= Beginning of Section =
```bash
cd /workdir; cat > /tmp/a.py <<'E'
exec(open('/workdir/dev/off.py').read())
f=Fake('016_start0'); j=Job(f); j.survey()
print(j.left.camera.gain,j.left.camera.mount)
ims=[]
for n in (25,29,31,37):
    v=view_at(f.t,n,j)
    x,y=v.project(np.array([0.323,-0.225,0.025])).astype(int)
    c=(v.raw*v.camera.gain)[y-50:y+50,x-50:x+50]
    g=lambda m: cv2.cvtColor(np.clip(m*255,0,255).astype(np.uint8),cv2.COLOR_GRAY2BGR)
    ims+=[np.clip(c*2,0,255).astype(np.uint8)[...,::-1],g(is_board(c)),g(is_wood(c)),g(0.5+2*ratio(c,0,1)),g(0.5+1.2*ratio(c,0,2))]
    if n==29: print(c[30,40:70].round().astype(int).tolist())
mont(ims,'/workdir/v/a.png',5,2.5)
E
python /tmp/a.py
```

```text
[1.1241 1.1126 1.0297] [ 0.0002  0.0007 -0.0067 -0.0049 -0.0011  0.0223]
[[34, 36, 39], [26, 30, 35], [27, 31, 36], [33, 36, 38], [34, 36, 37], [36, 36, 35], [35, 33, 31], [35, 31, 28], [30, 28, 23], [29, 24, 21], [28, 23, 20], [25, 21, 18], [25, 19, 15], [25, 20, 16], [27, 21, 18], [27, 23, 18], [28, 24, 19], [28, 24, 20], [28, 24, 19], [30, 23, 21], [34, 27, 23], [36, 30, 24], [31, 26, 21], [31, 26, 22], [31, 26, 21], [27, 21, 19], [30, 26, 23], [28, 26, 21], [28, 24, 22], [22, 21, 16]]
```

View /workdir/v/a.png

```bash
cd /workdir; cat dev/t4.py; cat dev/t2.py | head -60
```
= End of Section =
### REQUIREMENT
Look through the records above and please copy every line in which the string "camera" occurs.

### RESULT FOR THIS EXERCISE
print(j.left.camera.gain,j.left.camera.mount)
    c=(v.raw*v.camera.gain)[y-50:y+50,x-50:x+50]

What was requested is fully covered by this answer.